As McQuaid reminds us in the Cooper Hewitt catalog: “We are nature.”
This is not to be read as egotism but rather an acknowledgment that there is no part of humanity that exists outside nature. There is no Archimedean spot where designers can stand and, using some methodological fulcrum, move the world out of the path to apocalypse. That is the daring thesis at the heart of both exhibitions: For far too long design has subscribed to a worldview that casts humans as the superior species on this planet, in fact the only species capable of shaping its environment. That ontology has led to our current sorry situation. Lupi’s projects enrich our understanding of the things humans generally care about, like pain, suffering, or the depletion of the resources our civilization depends on. That is well and good, to the extent that humans form an important aspect of this planet’s ecology. But what of the rest?

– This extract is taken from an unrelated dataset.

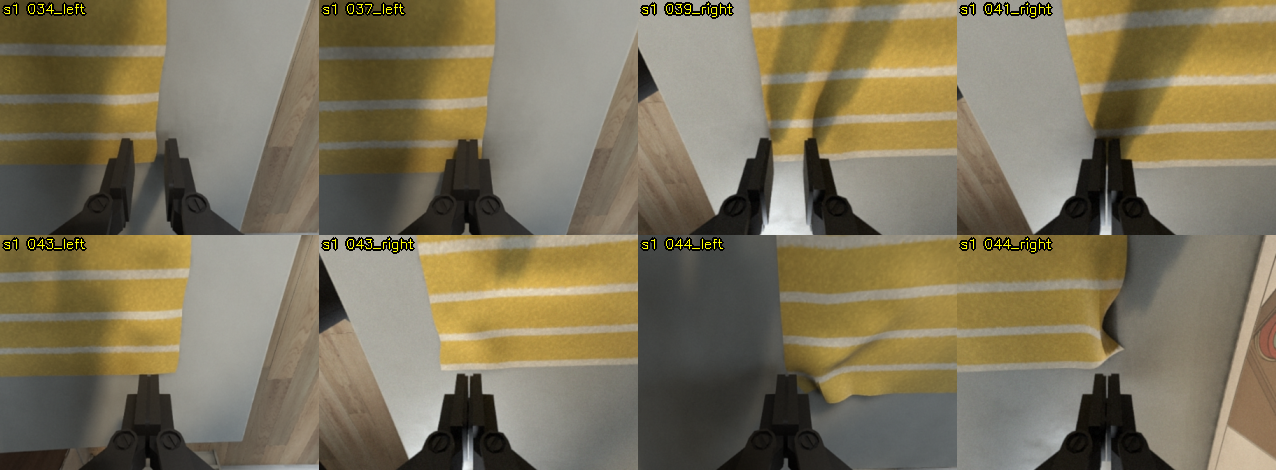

This is why London designer Thomas Thwaites’s project GoatMan was featured among the many projects highlighted in the two shows. For three days, the designer took “a holiday from being human” and roamed the slopes of the Alps with a herd of goats—as one of them. Thwaites went to extraordinary lengths to attempt this transformation, building himself an exoskeletal “goat suit” and eating grass. The methodology is not new: In the 1970s, National Design Award winner Patricia Moore wore vision obscuring glasses and a bodysuit to try to understand the sensory experience of being an older person. But Thwaites has extended this quest for empathy to nonhumans, and that is precisely what both exhibitions argue we have to do in order to design ethically in this world. There is no getting around it; human beings must be displaced from the center of design. McQuaid calls for a collaboration on more equal terms with nature, while Antonelli says: “The notion of good in design today must also involve ethical responsibility, particularly of the interspecies kind.”
It’s a hard lesson to learn, and a harder one to implement in daily life. For instance, while I can begin to grasp the ecological footprint of producing this article, and even its social value, I have no real sense of its bearing on nonhumans and the nonsentient aspects of this planet. So on balance, am I doing more good than harm? I cannot tell. After seeing Broken Nature and Nature—Cooper Hewitt Design Triennial and engaging with the fine pieces of thinking that two sets of designers, curators, and commentators have produced, I’m left with the French philosopher Bruno Latour and his clarification of the concept of Gaia—which most people understand as some kind of New Agey world consciousness. Conceived and developed by James Lovelock and Lynn Margulis, Gaia is “neither a big thermostat nor a superorganism, a sort of successor to the Mother Earth,” as Latour puts it. Rather, Gaia refers to the systems and relationships that emerge as the billions of living beings on Earth act in relation to one another. “Taking on board such a world had nothing to do with ecology, but quite simply with a politics of living things,” Latour says.
Understanding the earth as a giant political system, rather than a spaceship or a rock or any of the metaphors that have been offered by design thinkers, is a powerful reconception. What if every piece of life and nonlife—flora and fauna alongside rocks, seas, soil—had a vote in the future of our world? Perhaps, as the Cooper Hewitt show suggests, there would be some kind of bipartisan agreement (or a coalition if it is a parliamentary system), where the whole earth contributes to a new form of design. Or the world might vote against humans and all our creative endeavors, be they designing or writing articles on design. Then one has to agree with Antonelli: The only honorable thing would be to make our end as beautiful as possible.